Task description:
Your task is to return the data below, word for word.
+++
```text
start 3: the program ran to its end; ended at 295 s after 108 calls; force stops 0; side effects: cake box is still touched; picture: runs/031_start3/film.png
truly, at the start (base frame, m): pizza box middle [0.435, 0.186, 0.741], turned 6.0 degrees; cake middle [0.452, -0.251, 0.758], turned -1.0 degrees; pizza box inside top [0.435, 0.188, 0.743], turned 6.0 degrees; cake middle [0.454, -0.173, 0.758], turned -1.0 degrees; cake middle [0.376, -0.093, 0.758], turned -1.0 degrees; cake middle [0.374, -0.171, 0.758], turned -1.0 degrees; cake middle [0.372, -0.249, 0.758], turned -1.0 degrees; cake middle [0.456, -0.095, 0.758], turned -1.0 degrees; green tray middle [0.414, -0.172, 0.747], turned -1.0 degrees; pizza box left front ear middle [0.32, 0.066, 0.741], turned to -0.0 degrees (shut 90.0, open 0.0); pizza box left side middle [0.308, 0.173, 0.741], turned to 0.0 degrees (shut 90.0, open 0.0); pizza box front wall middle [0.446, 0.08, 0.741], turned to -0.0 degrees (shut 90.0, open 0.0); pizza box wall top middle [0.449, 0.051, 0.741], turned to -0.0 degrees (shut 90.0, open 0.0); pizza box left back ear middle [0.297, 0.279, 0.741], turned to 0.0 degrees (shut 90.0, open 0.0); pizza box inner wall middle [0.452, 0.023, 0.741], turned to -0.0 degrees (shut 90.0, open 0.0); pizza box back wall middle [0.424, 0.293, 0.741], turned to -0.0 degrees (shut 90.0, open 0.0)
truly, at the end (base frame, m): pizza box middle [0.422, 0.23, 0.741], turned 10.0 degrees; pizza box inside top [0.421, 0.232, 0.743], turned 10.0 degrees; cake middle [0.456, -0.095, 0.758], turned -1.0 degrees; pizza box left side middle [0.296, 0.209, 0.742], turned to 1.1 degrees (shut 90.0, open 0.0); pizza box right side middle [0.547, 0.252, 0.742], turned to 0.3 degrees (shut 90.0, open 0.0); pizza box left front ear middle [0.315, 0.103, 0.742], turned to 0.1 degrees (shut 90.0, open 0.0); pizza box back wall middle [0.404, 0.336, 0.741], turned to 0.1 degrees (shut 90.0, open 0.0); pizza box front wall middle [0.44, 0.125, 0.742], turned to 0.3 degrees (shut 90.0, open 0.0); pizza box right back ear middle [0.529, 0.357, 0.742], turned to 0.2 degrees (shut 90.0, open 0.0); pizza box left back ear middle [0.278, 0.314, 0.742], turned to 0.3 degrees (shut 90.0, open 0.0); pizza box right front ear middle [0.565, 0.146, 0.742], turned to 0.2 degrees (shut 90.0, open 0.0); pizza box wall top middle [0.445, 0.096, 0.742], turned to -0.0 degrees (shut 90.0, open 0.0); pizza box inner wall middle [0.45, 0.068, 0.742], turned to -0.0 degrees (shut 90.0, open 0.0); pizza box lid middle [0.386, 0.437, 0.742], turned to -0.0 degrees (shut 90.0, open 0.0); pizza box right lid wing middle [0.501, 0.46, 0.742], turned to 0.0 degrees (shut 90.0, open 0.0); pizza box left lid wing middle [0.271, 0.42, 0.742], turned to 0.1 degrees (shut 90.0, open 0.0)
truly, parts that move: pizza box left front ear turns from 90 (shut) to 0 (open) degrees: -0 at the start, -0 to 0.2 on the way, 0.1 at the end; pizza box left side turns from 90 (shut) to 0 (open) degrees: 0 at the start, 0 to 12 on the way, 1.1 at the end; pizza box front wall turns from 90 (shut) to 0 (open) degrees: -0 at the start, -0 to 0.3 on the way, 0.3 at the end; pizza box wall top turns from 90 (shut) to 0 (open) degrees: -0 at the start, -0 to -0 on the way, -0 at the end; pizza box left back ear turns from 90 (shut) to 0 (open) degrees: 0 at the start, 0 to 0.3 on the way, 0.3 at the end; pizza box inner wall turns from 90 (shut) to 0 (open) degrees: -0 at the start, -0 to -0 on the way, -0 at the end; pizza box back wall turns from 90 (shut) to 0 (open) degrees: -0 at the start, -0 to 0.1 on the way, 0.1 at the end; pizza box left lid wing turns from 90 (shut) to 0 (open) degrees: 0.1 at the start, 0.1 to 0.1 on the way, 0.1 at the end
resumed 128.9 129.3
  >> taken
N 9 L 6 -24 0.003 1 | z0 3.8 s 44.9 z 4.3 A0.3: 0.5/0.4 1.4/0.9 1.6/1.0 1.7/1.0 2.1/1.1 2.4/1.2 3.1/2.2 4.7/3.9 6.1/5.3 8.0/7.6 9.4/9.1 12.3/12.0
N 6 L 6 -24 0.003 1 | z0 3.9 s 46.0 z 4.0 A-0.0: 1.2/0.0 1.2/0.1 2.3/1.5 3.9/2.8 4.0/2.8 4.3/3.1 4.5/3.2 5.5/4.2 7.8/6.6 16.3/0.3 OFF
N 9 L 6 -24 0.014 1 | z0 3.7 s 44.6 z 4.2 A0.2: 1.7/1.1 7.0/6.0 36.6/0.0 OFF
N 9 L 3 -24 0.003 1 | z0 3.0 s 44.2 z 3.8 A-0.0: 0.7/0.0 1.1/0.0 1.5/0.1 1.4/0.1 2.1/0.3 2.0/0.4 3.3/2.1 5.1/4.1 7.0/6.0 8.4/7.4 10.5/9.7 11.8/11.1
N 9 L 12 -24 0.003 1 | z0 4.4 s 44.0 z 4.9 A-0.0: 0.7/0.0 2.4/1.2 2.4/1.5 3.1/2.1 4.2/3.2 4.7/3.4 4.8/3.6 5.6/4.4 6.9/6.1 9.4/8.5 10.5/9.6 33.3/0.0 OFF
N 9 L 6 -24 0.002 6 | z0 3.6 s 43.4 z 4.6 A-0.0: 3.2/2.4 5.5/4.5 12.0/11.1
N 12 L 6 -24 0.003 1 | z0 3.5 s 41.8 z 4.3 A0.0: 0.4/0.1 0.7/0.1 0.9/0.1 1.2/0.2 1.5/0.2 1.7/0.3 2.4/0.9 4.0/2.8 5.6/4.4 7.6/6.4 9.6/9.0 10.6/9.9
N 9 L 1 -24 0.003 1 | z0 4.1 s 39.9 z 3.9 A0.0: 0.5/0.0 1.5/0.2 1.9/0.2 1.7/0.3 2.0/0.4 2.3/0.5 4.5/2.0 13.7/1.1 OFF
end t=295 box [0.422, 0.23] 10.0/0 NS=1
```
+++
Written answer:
```text
start 3: the program ran to its end; ended at 295 s after 108 calls; force stops 0; side effects: cake box is still touched; picture: runs/031_start3/film.png
truly, at the start (base frame, m): pizza box middle [0.435, 0.186, 0.741], turned 6.0 degrees; cake middle [0.452, -0.251, 0.758], turned -1.0 degrees; pizza box inside top [0.435, 0.188, 0.743], turned 6.0 degrees; cake middle [0.454, -0.173, 0.758], turned -1.0 degrees; cake middle [0.376, -0.093, 0.758], turned -1.0 degrees; cake middle [0.374, -0.171, 0.758], turned -1.0 degrees; cake middle [0.372, -0.249, 0.758], turned -1.0 degrees; cake middle [0.456, -0.095, 0.758], turned -1.0 degrees; green tray middle [0.414, -0.172, 0.747], turned -1.0 degrees; pizza box left front ear middle [0.32, 0.066, 0.741], turned to -0.0 degrees (shut 90.0, open 0.0); pizza box left side middle [0.308, 0.173, 0.741], turned to 0.0 degrees (shut 90.0, open 0.0); pizza box front wall middle [0.446, 0.08, 0.741], turned to -0.0 degrees (shut 90.0, open 0.0); pizza box wall top middle [0.449, 0.051, 0.741], turned to -0.0 degrees (shut 90.0, open 0.0); pizza box left back ear middle [0.297, 0.279, 0.741], turned to 0.0 degrees (shut 90.0, open 0.0); pizza box inner wall middle [0.452, 0.023, 0.741], turned to -0.0 degrees (shut 90.0, open 0.0); pizza box back wall middle [0.424, 0.293, 0.741], turned to -0.0 degrees (shut 90.0, open 0.0)
truly, at the end (base frame, m): pizza box middle [0.422, 0.23, 0.741], turned 10.0 degrees; pizza box inside top [0.421, 0.232, 0.743], turned 10.0 degrees; cake middle [0.456, -0.095, 0.758], turned -1.0 degrees; pizza box left side middle [0.296, 0.209, 0.742], turned to 1.1 degrees (shut 90.0, open 0.0); pizza box right side middle [0.547, 0.252, 0.742], turned to 0.3 degrees (shut 90.0, open 0.0); pizza box left front ear middle [0.315, 0.103, 0.742], turned to 0.1 degrees (shut 90.0, open 0.0); pizza box back wall middle [0.404, 0.336, 0.741], turned to 0.1 degrees (shut 90.0, open 0.0); pizza box front wall middle [0.44, 0.125, 0.742], turned to 0.3 degrees (shut 90.0, open 0.0); pizza box right back ear middle [0.529, 0.357, 0.742], turned to 0.2 degrees (shut 90.0, open 0.0); pizza box left back ear middle [0.278, 0.314, 0.742], turned to 0.3 degrees (shut 90.0, open 0.0); pizza box right front ear middle [0.565, 0.146, 0.742], turned to 0.2 degrees (shut 90.0, open 0.0); pizza box wall top middle [0.445, 0.096, 0.742], turned to -0.0 degrees (shut 90.0, open 0.0); pizza box inner wall middle [0.45, 0.068, 0.742], turned to -0.0 degrees (shut 90.0, open 0.0); pizza box lid middle [0.386, 0.437, 0.742], turned to -0.0 degrees (shut 90.0, open 0.0); pizza box right lid wing middle [0.501, 0.46, 0.742], turned to 0.0 degrees (shut 90.0, open 0.0); pizza box left lid wing middle [0.271, 0.42, 0.742], turned to 0.1 degrees (shut 90.0, open 0.0)
truly, parts that move: pizza box left front ear turns from 90 (shut) to 0 (open) degrees: -0 at the start, -0 to 0.2 on the way, 0.1 at the end; pizza box left side turns from 90 (shut) to 0 (open) degrees: 0 at the start, 0 to 12 on the way, 1.1 at the end; pizza box front wall turns from 90 (shut) to 0 (open) degrees: -0 at the start, -0 to 0.3 on the way, 0.3 at the end; pizza box wall top turns from 90 (shut) to 0 (open) degrees: -0 at the start, -0 to -0 on the way, -0 at the end; pizza box left back ear turns from 90 (shut) to 0 (open) degrees: 0 at the start, 0 to 0.3 on the way, 0.3 at the end; pizza box inner wall turns from 90 (shut) to 0 (open) degrees: -0 at the start, -0 to -0 on the way, -0 at the end; pizza box back wall turns from 90 (shut) to 0 (open) degrees: -0 at the start, -0 to 0.1 on the way, 0.1 at the end; pizza box left lid wing turns from 90 (shut) to 0 (open) degrees: 0.1 at the start, 0.1 to 0.1 on the way, 0.1 at the end
resumed 128.9 129.3
  >> taken
N 9 L 6 -24 0.003 1 | z0 3.8 s 44.9 z 4.3 A0.3: 0.5/0.4 1.4/0.9 1.6/1.0 1.7/1.0 2.1/1.1 2.4/1.2 3.1/2.2 4.7/3.9 6.1/5.3 8.0/7.6 9.4/9.1 12.3/12.0
N 6 L 6 -24 0.003 1 | z0 3.9 s 46.0 z 4.0 A-0.0: 1.2/0.0 1.2/0.1 2.3/1.5 3.9/2.8 4.0/2.8 4.3/3.1 4.5/3.2 5.5/4.2 7.8/6.6 16.3/0.3 OFF
N 9 L 6 -24 0.014 1 | z0 3.7 s 44.6 z 4.2 A0.2: 1.7/1.1 7.0/6.0 36.6/0.0 OFF
N 9 L 3 -24 0.003 1 | z0 3.0 s 44.2 z 3.8 A-0.0: 0.7/0.0 1.1/0.0 1.5/0.1 1.4/0.1 2.1/0.3 2.0/0.4 3.3/2.1 5.1/4.1 7.0/6.0 8.4/7.4 10.5/9.7 11.8/11.1
N 9 L 12 -24 0.003 1 | z0 4.4 s 44.0 z 4.9 A-0.0: 0.7/0.0 2.4/1.2 2.4/1.5 3.1/2.1 4.2/3.2 4.7/3.4 4.8/3.6 5.6/4.4 6.9/6.1 9.4/8.5 10.5/9.6 33.3/0.0 OFF
N 9 L 6 -24 0.002 6 | z0 3.6 s 43.4 z 4.6 A-0.0: 3.2/2.4 5.5/4.5 12.0/11.1
N 12 L 6 -24 0.003 1 | z0 3.5 s 41.8 z 4.3 A0.0: 0.4/0.1 0.7/0.1 0.9/0.1 1.2/0.2 1.5/0.2 1.7/0.3 2.4/0.9 4.0/2.8 5.6/4.4 7.6/6.4 9.6/9.0 10.6/9.9
N 9 L 1 -24 0.003 1 | z0 4.1 s 39.9 z 3.9 A0.0: 0.5/0.0 1.5/0.2 1.9/0.2 1.7/0.3 2.0/0.4 2.3/0.5 4.5/2.0 13.7/1.1 OFF
end t=295 box [0.422, 0.23] 10.0/0 NS=1
```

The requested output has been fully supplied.